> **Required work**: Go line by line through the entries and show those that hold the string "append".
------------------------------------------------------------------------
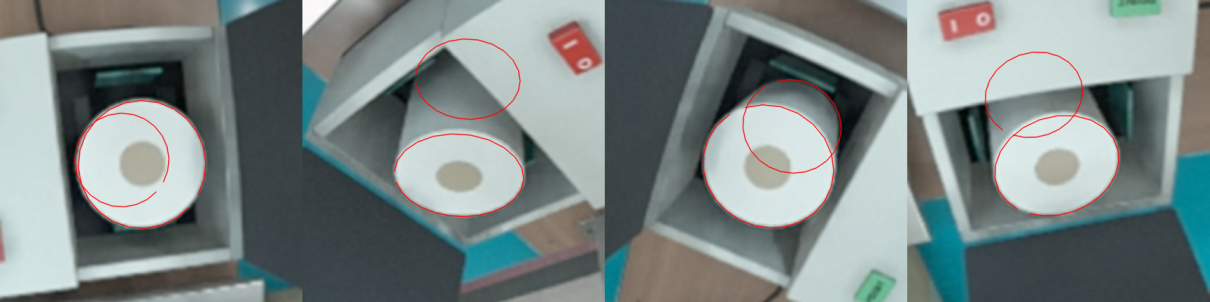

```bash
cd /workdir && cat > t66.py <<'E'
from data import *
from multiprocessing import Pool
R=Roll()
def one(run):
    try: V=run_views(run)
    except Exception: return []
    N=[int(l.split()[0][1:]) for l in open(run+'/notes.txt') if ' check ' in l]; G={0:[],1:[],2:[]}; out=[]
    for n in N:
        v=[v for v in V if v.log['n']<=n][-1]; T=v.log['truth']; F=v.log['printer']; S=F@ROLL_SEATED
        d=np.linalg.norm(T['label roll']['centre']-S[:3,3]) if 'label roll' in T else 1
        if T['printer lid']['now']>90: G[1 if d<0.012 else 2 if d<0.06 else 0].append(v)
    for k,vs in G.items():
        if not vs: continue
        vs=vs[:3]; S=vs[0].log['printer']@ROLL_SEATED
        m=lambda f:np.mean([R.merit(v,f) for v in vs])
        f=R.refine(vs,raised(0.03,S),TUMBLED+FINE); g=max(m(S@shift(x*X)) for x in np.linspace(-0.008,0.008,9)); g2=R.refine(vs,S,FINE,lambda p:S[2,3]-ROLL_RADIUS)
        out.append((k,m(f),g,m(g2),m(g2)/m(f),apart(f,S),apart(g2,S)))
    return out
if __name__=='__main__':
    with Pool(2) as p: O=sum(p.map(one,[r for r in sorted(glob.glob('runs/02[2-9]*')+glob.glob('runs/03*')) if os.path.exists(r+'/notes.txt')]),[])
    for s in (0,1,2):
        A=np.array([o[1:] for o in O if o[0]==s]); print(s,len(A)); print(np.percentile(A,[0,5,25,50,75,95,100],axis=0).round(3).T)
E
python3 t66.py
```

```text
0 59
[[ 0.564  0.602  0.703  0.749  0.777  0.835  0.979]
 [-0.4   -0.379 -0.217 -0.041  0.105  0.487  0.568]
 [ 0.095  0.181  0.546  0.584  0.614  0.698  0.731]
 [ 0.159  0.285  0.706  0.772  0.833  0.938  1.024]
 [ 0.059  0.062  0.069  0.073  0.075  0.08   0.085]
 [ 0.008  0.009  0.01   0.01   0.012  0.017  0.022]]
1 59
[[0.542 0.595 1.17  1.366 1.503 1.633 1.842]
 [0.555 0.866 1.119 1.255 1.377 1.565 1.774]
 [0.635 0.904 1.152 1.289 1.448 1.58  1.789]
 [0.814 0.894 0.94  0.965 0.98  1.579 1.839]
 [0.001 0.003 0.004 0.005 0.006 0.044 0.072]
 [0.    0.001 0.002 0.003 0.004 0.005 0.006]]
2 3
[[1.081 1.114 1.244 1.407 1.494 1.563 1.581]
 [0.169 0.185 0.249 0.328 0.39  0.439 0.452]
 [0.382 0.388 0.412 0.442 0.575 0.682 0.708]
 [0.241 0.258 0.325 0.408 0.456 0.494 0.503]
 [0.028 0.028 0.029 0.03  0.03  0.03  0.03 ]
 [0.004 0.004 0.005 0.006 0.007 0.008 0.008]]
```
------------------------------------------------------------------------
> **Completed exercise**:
        if T['printer lid']['now']>90: G[1 if d<0.012 else 2 if d<0.06 else 0].append(v)
        out.append((k,m(f),g,m(g2),m(g2)/m(f),apart(f,S),apart(g2,S)))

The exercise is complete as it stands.